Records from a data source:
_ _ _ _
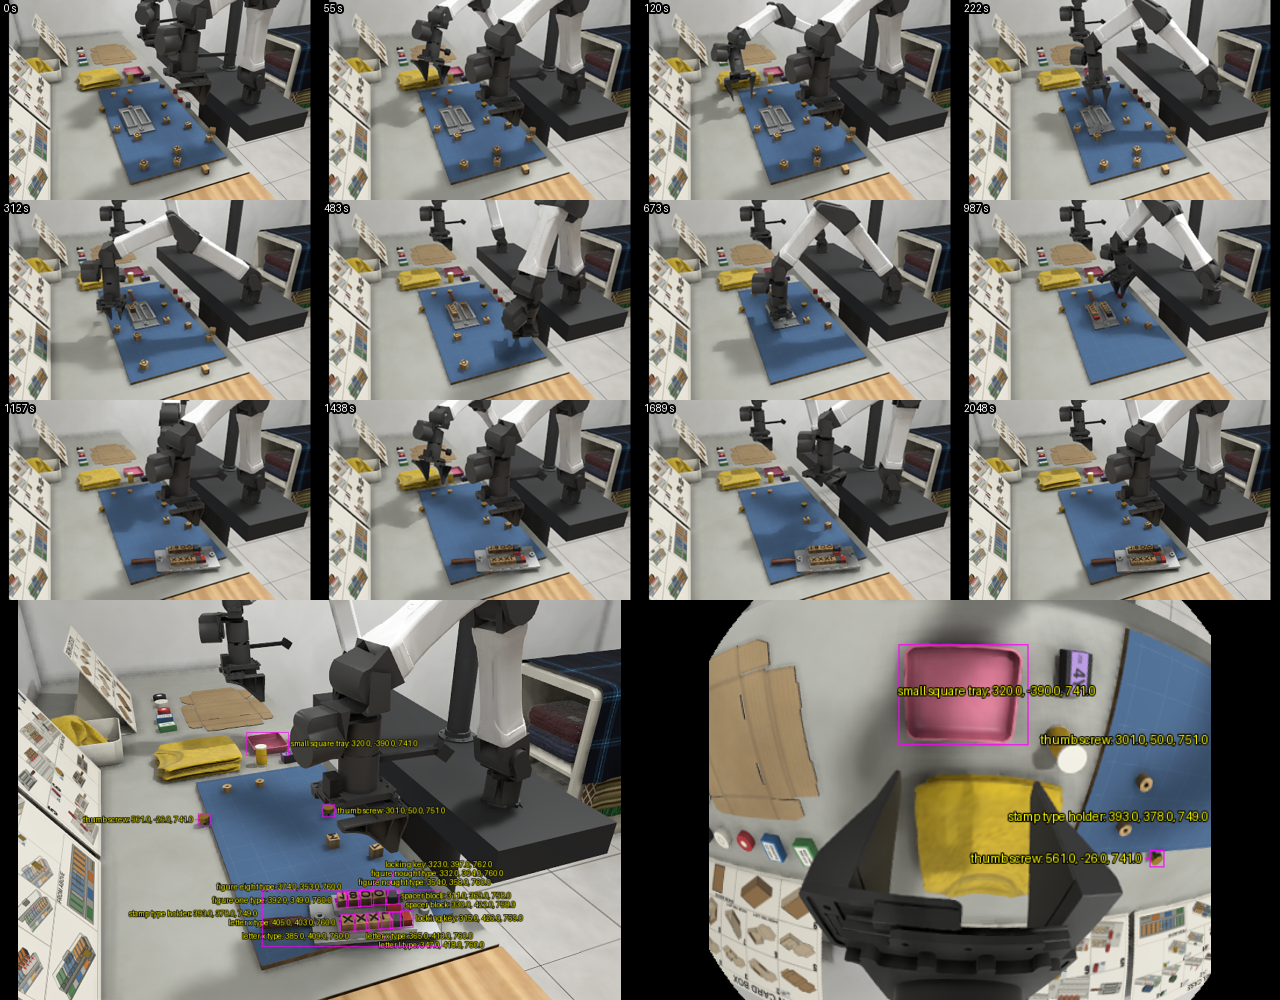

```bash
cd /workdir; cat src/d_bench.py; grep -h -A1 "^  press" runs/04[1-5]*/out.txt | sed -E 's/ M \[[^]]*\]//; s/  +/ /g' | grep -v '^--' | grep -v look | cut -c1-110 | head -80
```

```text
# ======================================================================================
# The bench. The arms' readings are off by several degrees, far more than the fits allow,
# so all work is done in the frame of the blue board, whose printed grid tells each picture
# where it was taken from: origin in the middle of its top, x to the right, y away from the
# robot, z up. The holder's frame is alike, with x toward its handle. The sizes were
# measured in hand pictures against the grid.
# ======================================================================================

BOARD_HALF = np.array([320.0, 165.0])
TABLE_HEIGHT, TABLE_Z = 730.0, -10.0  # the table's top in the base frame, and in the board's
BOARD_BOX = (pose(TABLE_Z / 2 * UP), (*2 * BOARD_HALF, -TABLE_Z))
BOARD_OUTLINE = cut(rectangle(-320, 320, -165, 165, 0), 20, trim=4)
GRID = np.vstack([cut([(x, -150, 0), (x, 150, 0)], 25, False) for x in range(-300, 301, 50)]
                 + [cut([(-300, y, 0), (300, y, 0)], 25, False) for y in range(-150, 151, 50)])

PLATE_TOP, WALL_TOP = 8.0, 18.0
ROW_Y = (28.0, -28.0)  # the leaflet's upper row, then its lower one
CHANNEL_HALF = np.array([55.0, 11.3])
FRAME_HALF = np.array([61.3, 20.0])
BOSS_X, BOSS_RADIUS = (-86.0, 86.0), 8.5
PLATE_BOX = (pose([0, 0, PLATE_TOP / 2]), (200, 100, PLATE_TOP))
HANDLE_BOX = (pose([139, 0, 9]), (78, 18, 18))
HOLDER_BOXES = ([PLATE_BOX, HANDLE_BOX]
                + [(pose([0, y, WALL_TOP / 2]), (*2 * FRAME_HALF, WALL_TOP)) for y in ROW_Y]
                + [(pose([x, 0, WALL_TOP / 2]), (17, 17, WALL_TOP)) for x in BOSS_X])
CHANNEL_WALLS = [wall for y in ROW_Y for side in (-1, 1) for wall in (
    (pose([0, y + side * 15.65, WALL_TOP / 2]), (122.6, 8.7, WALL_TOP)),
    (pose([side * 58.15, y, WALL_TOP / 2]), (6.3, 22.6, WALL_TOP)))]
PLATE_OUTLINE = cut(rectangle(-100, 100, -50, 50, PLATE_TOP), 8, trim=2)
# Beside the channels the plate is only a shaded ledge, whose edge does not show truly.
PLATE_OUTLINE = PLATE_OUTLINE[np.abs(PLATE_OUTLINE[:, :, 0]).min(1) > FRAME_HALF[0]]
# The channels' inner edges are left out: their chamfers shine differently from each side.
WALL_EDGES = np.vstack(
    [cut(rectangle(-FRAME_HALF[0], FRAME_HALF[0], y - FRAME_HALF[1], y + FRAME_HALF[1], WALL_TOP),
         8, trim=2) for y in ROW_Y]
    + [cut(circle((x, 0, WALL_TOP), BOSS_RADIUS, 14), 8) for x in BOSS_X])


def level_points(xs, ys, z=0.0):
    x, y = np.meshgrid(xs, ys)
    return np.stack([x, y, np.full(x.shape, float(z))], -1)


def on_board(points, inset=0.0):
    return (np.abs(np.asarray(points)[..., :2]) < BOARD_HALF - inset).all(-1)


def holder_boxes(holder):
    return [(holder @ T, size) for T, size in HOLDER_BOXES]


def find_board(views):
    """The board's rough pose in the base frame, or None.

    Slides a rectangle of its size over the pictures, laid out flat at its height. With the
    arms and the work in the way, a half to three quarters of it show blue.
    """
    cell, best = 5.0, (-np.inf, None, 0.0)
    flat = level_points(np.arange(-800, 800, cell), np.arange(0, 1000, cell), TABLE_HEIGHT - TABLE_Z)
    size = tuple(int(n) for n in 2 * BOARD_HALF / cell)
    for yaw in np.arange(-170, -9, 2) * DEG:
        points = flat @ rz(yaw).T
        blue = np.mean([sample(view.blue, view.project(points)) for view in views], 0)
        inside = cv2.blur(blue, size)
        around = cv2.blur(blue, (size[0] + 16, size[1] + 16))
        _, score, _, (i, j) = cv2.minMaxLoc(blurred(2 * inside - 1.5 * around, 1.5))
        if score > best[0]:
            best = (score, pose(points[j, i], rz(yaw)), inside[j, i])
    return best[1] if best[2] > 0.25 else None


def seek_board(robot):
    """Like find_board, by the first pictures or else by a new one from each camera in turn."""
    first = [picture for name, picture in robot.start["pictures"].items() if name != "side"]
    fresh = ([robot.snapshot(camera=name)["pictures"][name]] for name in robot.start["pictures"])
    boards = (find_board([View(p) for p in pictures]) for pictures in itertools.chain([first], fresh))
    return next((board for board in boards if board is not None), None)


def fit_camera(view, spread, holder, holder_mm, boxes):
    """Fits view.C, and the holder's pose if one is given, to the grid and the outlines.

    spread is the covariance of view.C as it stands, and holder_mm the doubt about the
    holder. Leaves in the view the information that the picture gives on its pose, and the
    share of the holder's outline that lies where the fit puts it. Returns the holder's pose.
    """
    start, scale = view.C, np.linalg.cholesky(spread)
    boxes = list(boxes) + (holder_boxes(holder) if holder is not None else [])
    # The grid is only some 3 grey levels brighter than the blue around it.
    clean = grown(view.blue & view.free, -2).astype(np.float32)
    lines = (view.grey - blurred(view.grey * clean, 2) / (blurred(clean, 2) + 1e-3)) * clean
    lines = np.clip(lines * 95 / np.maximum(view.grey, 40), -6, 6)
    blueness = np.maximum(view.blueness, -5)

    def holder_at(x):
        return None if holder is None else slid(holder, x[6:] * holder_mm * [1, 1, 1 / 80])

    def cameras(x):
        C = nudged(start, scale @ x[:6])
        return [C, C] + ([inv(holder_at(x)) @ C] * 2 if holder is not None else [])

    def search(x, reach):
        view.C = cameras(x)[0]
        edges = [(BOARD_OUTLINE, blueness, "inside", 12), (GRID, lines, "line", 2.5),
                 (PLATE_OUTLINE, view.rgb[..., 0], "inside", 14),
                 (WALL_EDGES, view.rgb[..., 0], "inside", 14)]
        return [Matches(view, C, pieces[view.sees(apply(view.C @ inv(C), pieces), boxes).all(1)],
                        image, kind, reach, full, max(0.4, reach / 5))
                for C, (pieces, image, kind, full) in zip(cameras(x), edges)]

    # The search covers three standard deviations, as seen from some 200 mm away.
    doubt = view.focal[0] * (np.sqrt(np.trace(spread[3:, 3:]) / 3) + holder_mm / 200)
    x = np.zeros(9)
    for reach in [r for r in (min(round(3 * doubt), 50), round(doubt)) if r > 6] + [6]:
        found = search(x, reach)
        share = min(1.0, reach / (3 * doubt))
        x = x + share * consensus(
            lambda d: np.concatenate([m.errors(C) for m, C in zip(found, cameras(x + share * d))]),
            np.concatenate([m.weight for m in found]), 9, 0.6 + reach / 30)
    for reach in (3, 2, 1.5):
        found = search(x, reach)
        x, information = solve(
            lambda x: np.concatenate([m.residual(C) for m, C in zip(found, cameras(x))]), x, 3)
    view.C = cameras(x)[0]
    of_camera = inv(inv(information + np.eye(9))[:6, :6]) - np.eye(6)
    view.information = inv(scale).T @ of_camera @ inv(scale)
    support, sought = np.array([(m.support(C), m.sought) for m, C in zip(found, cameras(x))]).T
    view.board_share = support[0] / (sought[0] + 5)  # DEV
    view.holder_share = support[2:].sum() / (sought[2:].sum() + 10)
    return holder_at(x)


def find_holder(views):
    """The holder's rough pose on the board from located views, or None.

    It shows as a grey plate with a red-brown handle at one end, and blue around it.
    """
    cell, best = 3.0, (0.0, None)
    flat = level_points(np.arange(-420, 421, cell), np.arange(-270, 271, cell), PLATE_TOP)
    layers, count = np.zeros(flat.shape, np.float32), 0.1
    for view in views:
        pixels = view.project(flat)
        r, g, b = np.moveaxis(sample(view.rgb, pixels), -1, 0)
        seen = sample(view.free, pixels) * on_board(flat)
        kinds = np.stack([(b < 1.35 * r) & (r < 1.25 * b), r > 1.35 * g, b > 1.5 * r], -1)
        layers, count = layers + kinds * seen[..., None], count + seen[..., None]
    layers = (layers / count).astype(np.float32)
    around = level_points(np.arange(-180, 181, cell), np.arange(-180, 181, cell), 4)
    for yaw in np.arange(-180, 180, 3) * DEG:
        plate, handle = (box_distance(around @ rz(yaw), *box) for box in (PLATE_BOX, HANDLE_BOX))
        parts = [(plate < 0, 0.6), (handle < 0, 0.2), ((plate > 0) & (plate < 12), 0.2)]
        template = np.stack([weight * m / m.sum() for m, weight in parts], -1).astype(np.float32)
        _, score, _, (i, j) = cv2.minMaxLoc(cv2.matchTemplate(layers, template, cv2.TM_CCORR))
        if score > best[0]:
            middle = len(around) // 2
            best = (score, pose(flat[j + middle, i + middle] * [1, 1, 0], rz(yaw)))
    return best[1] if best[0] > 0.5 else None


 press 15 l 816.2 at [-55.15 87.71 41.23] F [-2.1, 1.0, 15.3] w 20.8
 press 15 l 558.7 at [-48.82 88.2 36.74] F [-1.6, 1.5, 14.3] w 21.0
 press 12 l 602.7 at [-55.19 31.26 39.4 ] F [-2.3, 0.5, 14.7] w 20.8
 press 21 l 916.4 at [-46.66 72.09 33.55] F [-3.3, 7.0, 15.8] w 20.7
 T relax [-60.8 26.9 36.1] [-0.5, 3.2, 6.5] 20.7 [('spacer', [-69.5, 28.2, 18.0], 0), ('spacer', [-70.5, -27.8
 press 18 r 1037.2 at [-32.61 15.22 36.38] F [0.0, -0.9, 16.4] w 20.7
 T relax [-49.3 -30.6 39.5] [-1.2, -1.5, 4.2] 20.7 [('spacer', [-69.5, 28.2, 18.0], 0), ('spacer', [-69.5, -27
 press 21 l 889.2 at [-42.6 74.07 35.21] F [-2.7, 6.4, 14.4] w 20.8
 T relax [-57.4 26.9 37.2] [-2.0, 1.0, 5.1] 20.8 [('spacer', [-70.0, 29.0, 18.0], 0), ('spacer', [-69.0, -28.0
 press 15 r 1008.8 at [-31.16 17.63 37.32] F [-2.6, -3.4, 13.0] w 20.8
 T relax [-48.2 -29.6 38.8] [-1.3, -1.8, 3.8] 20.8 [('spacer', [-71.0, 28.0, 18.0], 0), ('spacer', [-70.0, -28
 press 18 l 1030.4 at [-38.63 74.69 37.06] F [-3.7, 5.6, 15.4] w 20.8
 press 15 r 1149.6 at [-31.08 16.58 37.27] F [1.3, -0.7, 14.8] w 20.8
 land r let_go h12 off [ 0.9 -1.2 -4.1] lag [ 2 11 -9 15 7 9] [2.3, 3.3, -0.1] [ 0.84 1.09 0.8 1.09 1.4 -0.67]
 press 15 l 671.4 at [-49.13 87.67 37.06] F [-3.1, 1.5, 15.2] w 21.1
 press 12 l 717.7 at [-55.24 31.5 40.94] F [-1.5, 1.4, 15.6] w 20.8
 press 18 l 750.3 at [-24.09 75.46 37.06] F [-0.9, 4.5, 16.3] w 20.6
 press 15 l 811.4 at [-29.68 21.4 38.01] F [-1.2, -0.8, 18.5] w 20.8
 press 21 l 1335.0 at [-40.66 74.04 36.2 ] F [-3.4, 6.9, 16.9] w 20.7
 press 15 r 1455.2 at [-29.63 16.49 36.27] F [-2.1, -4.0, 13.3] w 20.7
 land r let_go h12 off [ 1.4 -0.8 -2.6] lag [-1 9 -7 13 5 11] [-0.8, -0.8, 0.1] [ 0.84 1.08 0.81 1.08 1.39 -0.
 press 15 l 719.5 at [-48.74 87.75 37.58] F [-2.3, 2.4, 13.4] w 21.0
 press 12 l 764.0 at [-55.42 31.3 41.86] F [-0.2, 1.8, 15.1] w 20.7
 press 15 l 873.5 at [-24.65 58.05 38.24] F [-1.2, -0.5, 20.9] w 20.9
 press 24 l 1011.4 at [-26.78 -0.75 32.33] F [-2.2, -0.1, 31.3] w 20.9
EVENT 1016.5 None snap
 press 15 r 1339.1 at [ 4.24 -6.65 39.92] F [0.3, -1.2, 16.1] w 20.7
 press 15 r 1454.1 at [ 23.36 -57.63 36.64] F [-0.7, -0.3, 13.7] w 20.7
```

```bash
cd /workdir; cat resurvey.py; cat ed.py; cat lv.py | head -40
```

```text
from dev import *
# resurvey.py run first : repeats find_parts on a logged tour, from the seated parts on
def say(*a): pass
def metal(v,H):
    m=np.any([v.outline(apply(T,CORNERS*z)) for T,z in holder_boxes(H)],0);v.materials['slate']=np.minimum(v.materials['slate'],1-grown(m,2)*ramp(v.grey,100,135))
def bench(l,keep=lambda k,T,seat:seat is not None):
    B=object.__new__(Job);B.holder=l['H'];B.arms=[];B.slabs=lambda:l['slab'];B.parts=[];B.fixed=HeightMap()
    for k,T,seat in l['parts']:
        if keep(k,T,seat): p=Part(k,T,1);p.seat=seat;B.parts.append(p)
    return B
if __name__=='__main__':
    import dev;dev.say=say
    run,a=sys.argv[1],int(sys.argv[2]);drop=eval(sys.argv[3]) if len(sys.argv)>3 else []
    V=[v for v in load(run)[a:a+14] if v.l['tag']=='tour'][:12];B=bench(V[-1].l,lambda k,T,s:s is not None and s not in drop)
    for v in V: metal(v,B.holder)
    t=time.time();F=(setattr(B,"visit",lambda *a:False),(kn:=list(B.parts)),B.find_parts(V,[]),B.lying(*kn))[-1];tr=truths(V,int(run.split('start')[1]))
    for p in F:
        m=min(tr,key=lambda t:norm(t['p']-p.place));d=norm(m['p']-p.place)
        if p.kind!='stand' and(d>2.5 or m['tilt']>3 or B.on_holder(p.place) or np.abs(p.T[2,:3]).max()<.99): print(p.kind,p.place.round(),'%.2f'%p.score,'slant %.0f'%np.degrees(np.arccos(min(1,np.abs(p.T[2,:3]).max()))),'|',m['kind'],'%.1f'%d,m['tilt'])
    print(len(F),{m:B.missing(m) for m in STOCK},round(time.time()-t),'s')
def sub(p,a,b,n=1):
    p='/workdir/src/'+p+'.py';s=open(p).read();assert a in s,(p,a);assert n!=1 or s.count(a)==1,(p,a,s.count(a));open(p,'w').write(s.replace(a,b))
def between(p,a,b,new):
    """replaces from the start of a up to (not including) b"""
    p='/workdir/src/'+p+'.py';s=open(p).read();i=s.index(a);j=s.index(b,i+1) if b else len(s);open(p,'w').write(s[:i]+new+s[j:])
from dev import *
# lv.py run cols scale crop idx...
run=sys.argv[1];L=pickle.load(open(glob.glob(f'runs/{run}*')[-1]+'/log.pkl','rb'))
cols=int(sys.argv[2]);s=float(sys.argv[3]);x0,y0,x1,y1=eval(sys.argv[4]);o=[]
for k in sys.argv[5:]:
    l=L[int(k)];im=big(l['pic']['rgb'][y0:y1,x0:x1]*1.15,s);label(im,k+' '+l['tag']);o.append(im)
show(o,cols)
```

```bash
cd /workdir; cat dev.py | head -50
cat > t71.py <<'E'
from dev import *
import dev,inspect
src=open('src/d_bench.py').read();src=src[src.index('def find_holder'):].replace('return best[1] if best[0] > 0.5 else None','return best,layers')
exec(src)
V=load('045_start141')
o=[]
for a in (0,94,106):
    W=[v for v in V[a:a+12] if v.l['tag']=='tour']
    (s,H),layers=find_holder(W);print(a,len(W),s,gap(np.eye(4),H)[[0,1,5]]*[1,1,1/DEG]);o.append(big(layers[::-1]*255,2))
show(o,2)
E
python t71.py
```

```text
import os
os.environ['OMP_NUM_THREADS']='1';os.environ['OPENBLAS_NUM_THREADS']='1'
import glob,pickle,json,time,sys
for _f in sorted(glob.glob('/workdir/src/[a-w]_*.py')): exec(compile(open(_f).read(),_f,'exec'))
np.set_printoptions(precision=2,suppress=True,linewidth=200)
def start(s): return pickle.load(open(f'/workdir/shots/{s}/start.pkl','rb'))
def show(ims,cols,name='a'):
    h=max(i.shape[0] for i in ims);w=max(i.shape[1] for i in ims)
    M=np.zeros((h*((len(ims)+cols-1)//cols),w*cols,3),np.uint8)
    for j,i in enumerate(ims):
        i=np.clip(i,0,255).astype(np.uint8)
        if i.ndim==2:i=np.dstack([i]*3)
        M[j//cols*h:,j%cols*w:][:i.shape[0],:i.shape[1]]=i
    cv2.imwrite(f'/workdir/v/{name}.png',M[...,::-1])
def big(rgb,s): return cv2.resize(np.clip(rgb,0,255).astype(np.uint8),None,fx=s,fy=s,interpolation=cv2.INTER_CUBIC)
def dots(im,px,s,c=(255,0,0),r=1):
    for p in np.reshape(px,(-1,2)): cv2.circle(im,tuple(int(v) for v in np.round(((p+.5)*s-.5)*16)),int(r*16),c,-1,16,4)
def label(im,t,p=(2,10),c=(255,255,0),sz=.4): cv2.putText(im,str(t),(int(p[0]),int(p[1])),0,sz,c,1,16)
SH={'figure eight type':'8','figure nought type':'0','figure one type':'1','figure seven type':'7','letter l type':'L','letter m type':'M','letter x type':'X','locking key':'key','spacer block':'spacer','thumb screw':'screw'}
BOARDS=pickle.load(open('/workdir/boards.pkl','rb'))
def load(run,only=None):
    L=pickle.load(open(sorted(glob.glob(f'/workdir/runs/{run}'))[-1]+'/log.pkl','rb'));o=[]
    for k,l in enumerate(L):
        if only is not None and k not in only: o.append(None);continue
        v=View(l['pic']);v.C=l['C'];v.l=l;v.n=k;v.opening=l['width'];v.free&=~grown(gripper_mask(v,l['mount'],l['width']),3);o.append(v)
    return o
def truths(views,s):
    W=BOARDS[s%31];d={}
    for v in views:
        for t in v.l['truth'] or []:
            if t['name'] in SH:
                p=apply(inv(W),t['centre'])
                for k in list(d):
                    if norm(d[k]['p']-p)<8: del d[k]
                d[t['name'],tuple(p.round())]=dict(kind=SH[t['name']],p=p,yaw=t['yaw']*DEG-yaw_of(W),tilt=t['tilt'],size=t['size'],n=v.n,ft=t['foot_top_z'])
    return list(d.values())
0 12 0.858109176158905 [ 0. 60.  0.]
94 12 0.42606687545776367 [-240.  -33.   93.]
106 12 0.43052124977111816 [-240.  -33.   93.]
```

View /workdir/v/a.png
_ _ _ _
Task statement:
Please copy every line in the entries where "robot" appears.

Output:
# robot, z up. The holder's frame is alike, with x toward its handle. The sizes were
def seek_board(robot):
    first = [picture for name, picture in robot.start["pictures"].items() if name != "side"]
    fresh = ([robot.snapshot(camera=name)["pictures"][name]] for name in robot.start["pictures"])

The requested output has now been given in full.